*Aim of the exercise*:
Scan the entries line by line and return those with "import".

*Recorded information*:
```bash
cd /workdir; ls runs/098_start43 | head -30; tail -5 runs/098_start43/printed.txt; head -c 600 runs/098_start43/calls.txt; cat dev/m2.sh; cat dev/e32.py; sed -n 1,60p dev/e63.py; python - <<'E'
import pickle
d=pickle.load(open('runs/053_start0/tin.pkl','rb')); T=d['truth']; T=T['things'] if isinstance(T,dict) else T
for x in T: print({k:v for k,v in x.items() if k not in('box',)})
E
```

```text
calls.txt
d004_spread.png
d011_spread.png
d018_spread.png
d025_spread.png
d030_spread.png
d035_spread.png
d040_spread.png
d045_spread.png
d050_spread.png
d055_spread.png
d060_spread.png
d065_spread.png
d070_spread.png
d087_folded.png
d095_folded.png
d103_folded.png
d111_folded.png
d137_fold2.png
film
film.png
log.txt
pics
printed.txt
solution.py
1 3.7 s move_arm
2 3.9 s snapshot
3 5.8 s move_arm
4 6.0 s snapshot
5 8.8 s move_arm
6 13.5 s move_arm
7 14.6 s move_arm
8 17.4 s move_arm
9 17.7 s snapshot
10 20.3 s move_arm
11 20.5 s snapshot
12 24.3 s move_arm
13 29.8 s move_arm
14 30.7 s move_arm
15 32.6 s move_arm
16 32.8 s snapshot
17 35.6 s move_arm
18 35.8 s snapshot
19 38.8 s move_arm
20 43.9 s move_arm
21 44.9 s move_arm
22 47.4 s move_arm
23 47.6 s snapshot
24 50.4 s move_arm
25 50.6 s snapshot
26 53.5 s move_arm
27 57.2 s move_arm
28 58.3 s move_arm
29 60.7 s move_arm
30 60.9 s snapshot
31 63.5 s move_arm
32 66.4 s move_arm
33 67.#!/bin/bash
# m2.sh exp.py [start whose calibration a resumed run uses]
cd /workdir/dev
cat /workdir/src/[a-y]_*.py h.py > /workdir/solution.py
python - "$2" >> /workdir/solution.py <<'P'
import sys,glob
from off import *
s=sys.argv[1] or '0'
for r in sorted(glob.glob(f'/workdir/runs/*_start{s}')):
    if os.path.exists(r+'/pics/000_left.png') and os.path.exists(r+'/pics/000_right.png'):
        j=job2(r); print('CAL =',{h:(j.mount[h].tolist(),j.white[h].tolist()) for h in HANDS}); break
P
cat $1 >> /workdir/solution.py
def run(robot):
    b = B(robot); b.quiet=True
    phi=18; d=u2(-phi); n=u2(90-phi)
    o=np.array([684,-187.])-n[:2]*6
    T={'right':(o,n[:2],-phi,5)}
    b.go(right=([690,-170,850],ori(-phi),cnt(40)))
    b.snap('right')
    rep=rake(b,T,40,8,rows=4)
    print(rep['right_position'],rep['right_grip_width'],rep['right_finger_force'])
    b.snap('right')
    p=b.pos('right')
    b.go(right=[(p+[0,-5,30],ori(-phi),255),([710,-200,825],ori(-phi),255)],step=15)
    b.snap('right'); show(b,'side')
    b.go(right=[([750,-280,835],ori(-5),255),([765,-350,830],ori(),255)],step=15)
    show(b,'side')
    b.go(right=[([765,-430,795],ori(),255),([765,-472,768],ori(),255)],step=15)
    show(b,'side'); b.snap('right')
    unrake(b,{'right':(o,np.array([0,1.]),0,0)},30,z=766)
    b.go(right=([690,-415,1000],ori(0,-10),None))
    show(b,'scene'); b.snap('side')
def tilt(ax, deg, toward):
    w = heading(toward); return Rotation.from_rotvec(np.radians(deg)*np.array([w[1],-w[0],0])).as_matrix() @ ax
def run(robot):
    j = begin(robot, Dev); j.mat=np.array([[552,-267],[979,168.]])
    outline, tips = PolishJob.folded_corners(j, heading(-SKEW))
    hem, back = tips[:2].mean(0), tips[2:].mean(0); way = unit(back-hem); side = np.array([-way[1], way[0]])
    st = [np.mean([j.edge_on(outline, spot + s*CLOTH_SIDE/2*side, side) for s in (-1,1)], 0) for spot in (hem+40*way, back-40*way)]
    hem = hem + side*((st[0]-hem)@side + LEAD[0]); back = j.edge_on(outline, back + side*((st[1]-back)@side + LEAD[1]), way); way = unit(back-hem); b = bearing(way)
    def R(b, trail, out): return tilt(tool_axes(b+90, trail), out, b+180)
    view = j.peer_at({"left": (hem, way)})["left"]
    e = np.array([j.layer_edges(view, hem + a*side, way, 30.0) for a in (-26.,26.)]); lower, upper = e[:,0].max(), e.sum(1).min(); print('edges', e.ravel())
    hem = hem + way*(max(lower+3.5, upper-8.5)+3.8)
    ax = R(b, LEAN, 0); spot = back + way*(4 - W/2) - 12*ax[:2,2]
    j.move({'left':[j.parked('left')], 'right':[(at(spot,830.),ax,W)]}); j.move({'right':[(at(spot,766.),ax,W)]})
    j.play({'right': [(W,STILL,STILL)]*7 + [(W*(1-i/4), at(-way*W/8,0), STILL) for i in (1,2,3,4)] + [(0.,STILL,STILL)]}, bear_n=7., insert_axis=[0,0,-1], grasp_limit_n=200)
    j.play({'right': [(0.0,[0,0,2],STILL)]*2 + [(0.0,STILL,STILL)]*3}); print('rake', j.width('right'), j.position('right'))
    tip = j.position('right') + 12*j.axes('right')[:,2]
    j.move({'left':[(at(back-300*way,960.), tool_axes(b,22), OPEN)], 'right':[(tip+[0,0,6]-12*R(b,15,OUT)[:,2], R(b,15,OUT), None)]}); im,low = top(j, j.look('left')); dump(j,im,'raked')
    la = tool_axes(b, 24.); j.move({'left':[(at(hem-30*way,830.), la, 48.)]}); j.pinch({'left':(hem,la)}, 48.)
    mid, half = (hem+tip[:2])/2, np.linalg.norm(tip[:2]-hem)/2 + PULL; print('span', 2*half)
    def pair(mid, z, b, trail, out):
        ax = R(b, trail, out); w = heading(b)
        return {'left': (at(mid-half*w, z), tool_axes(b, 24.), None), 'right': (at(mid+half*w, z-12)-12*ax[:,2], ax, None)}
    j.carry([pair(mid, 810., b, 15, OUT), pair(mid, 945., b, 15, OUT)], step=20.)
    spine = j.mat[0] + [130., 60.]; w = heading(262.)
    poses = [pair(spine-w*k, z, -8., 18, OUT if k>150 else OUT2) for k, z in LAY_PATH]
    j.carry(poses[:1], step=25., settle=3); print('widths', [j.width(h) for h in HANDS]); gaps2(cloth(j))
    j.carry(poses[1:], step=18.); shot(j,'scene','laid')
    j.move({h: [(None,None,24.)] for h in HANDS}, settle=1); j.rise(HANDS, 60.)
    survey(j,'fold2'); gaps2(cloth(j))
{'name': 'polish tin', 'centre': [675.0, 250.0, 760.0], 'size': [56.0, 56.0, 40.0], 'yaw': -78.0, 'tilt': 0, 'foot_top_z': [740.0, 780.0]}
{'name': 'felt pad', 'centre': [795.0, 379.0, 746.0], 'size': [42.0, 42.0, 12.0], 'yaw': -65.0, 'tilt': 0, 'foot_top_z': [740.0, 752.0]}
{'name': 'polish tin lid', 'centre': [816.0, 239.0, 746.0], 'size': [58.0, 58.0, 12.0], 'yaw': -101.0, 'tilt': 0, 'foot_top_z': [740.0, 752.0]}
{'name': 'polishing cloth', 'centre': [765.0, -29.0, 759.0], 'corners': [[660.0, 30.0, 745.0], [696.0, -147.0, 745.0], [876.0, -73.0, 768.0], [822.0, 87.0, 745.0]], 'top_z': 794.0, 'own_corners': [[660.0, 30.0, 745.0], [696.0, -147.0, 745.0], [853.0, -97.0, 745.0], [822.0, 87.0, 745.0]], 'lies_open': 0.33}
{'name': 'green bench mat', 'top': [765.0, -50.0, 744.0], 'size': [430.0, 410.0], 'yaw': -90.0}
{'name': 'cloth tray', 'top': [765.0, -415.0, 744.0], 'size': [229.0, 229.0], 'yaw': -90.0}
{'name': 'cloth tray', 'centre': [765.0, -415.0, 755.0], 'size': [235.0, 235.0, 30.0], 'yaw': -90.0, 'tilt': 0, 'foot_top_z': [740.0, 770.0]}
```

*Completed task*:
import pickle
import sys,glob
from off import *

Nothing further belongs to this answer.